“La valutazione dello Startup Act italiano” è il titolo del Report realizzato dall’Ocse in collaborazione con la Banca d’Italia e presentato la scorsa settimana alla Camera. Lo studio fornisce una valutazione indipendente e approfondita dell’impatto economico e sociale del quadro d’intervento italiano per le imprese innovative (Startup Act), introdotto dal Decreto legge 179 del 2012. La strategia è tesa a creare un ambiente favorevole per le piccole startup innovative attraverso una serie di strumenti complementari, tra cui figurano una modalità di costituzione rapida e gratuita, una procedura di fallimento semplificata, incentivi fiscali per gli investimenti in equity e un sistema pubblico di garanzia per l’accesso al credito bancario.
Sostenere le nuove imprese innovative, siano esse digitali, industriali, artigianali, sociali, legate al commercio o all’agricoltura, come pure ad altri settori dell’economia, significa innanzitutto tentare di innescare un’inversione di tendenza in fatto di crescita economica e di occupazione, in particolare giovanile. Ma significa anche spingere affinché il nostro Paese diventi più veloce e dinamico, capace di tornare a scommettere su nuove energie.
Dall’analisi dei dati emerge come le startup innovative tendano ad incrementare corposamente il proprio valore della produzione già durante il primo anno di partecipazione alla policy. Le imprese innovative che hanno avuto accesso alla policy nel 2015, ad esempio, hanno in media raddoppiato il loro fatturato nel 2016, quelle iscritte nel 2013 e nel 2014 lo hanno triplicato.
La grande maggioranza delle startup continua a presentare valori della produzione inferiori ai 100.000 euro, anche a qualche anno di distanza dall’iscrizione. Una parte non trascurabile di questo gruppo, circa il 20%, supera però tale soglia già a partire dal secondo bilancio. Di conseguenza, il numero di imprese innovative incluse nelle classi di fatturato maggiori risulta in costante aumento. Più di un terzo di tutte le startup iscritte in sezione speciale nel 2013, superano ora i 100.000 euro di produzione annua, e più del 10% i 500.000 euro.

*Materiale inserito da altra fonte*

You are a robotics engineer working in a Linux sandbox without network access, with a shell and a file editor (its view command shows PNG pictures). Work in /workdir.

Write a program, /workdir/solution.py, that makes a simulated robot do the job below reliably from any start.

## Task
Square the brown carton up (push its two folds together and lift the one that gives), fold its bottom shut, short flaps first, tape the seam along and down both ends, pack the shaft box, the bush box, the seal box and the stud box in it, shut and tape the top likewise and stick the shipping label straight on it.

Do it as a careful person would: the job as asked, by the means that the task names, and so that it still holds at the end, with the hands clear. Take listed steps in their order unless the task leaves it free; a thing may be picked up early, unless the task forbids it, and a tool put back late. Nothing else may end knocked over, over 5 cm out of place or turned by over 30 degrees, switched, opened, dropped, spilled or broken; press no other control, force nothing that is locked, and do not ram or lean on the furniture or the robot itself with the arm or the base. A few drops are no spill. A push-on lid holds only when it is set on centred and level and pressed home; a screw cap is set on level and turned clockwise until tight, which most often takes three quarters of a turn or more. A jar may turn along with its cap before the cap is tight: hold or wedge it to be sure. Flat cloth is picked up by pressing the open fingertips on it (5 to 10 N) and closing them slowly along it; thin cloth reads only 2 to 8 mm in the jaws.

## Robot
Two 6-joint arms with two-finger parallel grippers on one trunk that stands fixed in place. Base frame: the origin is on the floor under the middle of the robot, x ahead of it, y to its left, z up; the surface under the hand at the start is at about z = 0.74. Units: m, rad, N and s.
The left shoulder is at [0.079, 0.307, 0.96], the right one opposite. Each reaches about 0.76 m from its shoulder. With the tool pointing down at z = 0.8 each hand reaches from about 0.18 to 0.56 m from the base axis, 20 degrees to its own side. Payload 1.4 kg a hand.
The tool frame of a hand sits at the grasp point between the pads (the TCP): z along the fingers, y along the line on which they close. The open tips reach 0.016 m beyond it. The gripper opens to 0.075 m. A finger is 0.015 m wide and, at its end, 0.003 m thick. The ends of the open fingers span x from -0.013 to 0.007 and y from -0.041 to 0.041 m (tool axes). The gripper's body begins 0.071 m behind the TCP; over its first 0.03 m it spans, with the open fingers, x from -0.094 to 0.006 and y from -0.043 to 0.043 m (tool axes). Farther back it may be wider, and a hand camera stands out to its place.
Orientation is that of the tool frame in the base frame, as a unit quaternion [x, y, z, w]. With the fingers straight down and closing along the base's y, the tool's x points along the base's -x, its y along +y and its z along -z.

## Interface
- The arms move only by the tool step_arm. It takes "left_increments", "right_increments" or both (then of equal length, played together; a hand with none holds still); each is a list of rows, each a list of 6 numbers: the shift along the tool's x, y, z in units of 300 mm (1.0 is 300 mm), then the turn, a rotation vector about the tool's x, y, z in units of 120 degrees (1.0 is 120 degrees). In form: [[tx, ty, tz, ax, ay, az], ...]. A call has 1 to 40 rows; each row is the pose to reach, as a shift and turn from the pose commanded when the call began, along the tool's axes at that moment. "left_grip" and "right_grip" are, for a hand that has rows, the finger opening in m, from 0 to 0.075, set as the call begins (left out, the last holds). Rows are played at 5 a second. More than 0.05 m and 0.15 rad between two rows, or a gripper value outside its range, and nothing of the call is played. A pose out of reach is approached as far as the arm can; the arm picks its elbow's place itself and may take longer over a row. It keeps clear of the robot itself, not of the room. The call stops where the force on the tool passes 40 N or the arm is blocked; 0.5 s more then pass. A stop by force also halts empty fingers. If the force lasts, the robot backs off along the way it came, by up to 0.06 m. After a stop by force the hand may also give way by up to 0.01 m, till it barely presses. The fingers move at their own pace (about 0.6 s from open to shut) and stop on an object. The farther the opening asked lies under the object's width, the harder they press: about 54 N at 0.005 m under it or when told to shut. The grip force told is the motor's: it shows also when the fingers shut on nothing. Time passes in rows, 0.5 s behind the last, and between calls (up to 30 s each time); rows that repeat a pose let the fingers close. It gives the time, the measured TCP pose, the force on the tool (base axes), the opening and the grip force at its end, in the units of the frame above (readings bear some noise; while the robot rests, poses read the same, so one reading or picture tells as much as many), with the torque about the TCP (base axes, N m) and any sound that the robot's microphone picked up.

La distribuzione territoriale evidenzia una concentrazione più forte al Nord (quasi il 60%), soprattutto in Lombardia, Piemonte ed Emilia Romagna. Le metriche economico-finanziarie espresse da tali imprese confermano come si tratti di società giunte a uno stadio di maturazione più avanzato rispetto alle startup: il valore della produzione aggregato fatto registrare dalle Pmi innovative di cui al momento della redazione di questo testo si dispone dei dati sui bilanci 2016 (l’86% del totale), supera il miliardo di euro (1.316.887.551 euro), il numero complessivo degli addetti (9.313) è assimilabile a quello delle ben più numerose startup innovative, e il capitale sociale depositato è mediamente più ingente.
Nel primo semestre di quest’anno sono 1.626 le startup innovative costituite con la nuova modalità digitale e gratuita, introdotta dal decreto del Mise del 17 febbraio 2016 e operativa a partire dal 20 luglio dello stesso anno. Si tratta di ben 911 imprese in più rispetto ai dodici precedenti e solo nell’ultimo trimestre 2018 le nuove startup registrate online sono state 243.
Sebbene il Rapporto dell’Ocse si concentri unicamente sull’Italia, lo “Startup Act” può essere considerato come una sorta di laboratorio per l’elaborazione di policy a sostegno dell’imprenditorialità innovativa in tutti i Paesi membri dell’Ocse. La valutazione sottolinea che l’impatto dello “Startup Act” sulle imprese beneficiarie è stato complessivamente positivo, ma che sono necessarie azioni complementari in altre aree di policy per realizzare appieno il potenziale delle startup innovative italiane.